Todd-who-will-be-longer-and-more-interesting-next-time
You know, now I think about it, between the neglectful Mr. Bennet (in P&P) and the neglectful Sir Thomas (in Mansfield Park), I much prefer the former. I really get annoyed when Sir Thomas’s bratty kids bully Fanny and make fun of her, and I think Sir Thomas should have noticed!
Okay, glad I got that off my chest. 🙂
General Tilney is just evil. (Pure…evil…)
Sir Walter Elliot is an idiot.
Luckily, of course, all the heroes in Austen books are going to make great dads themselves!!!
So, Amanda, did you find a present for your dad???
Cara (who has no stress on Father’s Day, and hasn’t had any in fifteen years)
Okay, granted, I probably have one image in my head when I say this. . . uh, type this. . . but you just know Mr. Darcy will be a great dad. 🙂
Lois, who is being taken over by the movies! LOL
Mr. Dashwood’s son is not great father material either. A little too wishy-washy, IMO!
I would like to think the spouses our heroines marry will be great fathers except for Elenor’s husband. See I’m so unimpressed with him that his name escapes me!*G*
Ah, Santa, you mean Edward! Yes, he does have great difficulty saying “no.” Not the best thing for a father!
But maybe Elinor will say no for him? 🙂
Wentworth would be a good father, but perhaps a little bit uncommunicative?
Mr. Knightley would be a bit overindulgent. To his daughters, anyway. 🙂
Mr. Darcy would be just perfect. (And that goes for Colin Firth Mr. Darcy, Matthew MacFadyen Mr. Darcy, or Jane Austen’s Mr. Darcy!)
Bingley and Jane would allow their children to walk all over them — their kids would probably end up just like Miss Bingley. Quite spoiled.
Cara
Most fathers in fiction (and this goes for mothers too) are either dead, weak or even downright evil. In Regencies it’s often Papa who couldn’t help gambling away the family fortune–and his daughter must give her hand or possibly just her body to a rake in lieu of the debt.

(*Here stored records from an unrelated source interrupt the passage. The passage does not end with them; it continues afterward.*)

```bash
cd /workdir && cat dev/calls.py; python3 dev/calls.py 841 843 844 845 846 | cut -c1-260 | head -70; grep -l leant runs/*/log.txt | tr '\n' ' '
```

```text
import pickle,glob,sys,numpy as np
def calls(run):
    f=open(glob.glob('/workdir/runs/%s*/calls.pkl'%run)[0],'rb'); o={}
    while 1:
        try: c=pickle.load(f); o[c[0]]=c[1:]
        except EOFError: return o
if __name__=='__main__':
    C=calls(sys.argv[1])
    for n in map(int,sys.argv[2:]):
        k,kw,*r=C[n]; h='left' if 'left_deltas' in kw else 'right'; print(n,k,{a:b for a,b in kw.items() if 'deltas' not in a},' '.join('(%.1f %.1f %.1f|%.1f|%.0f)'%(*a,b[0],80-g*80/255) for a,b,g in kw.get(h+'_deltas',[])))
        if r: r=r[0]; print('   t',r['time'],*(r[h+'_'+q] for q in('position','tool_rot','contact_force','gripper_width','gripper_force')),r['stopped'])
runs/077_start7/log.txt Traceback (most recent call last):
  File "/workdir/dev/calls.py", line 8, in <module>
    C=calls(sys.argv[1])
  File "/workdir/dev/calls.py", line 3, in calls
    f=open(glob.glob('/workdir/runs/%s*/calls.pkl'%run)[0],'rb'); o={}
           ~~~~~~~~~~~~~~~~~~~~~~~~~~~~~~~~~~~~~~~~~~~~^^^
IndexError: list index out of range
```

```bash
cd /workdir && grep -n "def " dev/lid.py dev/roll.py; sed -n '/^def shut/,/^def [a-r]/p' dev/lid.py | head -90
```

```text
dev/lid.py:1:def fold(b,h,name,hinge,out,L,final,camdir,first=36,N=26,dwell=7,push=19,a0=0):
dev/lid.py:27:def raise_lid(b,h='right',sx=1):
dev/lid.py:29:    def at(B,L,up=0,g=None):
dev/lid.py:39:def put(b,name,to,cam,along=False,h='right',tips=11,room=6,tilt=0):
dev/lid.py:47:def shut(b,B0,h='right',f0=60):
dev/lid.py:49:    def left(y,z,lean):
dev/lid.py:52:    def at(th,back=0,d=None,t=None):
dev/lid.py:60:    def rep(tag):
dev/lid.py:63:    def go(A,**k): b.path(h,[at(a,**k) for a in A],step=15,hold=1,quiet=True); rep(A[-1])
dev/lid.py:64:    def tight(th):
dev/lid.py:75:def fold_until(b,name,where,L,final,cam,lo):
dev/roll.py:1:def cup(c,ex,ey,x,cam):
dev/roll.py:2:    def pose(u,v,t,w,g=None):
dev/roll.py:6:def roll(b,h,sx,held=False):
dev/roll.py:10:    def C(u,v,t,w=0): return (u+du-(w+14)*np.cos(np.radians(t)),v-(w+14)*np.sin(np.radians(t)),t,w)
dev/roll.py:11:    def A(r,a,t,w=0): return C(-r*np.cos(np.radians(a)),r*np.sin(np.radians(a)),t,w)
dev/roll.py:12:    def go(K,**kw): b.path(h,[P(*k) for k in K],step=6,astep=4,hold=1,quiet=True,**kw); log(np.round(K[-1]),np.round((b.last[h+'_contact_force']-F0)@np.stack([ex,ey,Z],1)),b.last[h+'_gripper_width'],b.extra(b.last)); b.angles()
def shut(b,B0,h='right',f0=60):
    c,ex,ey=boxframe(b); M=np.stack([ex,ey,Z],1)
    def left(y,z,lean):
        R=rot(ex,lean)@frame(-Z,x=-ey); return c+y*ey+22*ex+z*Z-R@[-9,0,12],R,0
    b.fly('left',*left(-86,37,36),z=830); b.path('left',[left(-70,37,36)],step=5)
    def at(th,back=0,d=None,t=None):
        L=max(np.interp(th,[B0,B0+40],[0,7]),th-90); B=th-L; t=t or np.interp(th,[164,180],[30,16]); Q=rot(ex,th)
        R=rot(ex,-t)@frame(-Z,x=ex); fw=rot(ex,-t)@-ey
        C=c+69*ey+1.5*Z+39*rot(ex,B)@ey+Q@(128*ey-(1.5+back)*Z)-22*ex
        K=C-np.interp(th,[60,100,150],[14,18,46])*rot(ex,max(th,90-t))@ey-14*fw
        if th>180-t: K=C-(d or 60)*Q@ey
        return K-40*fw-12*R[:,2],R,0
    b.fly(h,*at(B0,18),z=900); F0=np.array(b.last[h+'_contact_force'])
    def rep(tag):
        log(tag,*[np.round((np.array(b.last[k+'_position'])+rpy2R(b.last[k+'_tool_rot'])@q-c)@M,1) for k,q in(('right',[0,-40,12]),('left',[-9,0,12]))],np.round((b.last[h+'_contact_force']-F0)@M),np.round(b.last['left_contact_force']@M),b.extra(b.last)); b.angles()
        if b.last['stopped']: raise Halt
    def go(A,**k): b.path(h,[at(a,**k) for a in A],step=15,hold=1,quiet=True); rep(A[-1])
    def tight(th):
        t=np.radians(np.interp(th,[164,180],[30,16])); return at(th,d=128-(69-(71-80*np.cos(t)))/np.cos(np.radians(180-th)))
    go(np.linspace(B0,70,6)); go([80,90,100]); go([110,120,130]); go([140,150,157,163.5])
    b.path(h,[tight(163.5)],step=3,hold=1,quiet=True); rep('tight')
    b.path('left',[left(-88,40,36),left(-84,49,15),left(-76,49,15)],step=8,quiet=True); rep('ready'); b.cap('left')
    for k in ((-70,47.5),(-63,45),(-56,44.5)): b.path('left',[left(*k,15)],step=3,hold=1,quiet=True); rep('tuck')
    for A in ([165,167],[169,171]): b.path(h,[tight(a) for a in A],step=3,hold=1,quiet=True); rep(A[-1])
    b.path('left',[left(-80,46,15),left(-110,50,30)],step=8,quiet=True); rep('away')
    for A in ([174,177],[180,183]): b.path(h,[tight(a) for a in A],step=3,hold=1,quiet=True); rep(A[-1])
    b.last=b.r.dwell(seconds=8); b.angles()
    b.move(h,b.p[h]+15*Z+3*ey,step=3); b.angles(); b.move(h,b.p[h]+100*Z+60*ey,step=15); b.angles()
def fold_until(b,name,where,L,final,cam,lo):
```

Or hero’s papa who didn’t love him so hero became a rakish scoundrel in consequence.
Do I agree that parents are always to blame? Scary idea for a mother, but I think we do have a huge impact, in real life as well as fiction. As Todd said, plots often won’t work as well with good, supportive parents around.
I have also seen it done where one of the hero/heroine has at least one supportive parental figure, and that helps that character deal with the other, less grounded one.
But I want to see him/her striving too. The hero whose father didn’t love him who is redeemed ONLY through the heroine’s love seems a bit weak to me. Sorry!
OK, I did find a gift for my dad! I got him the first 3 seasons on “Northern Exposure” on DVD (and now I can borrow them, too!). They were a hit. 🙂
I agree about the “problem of the plot.” I think that accounts for the dearth of competent parents in romance.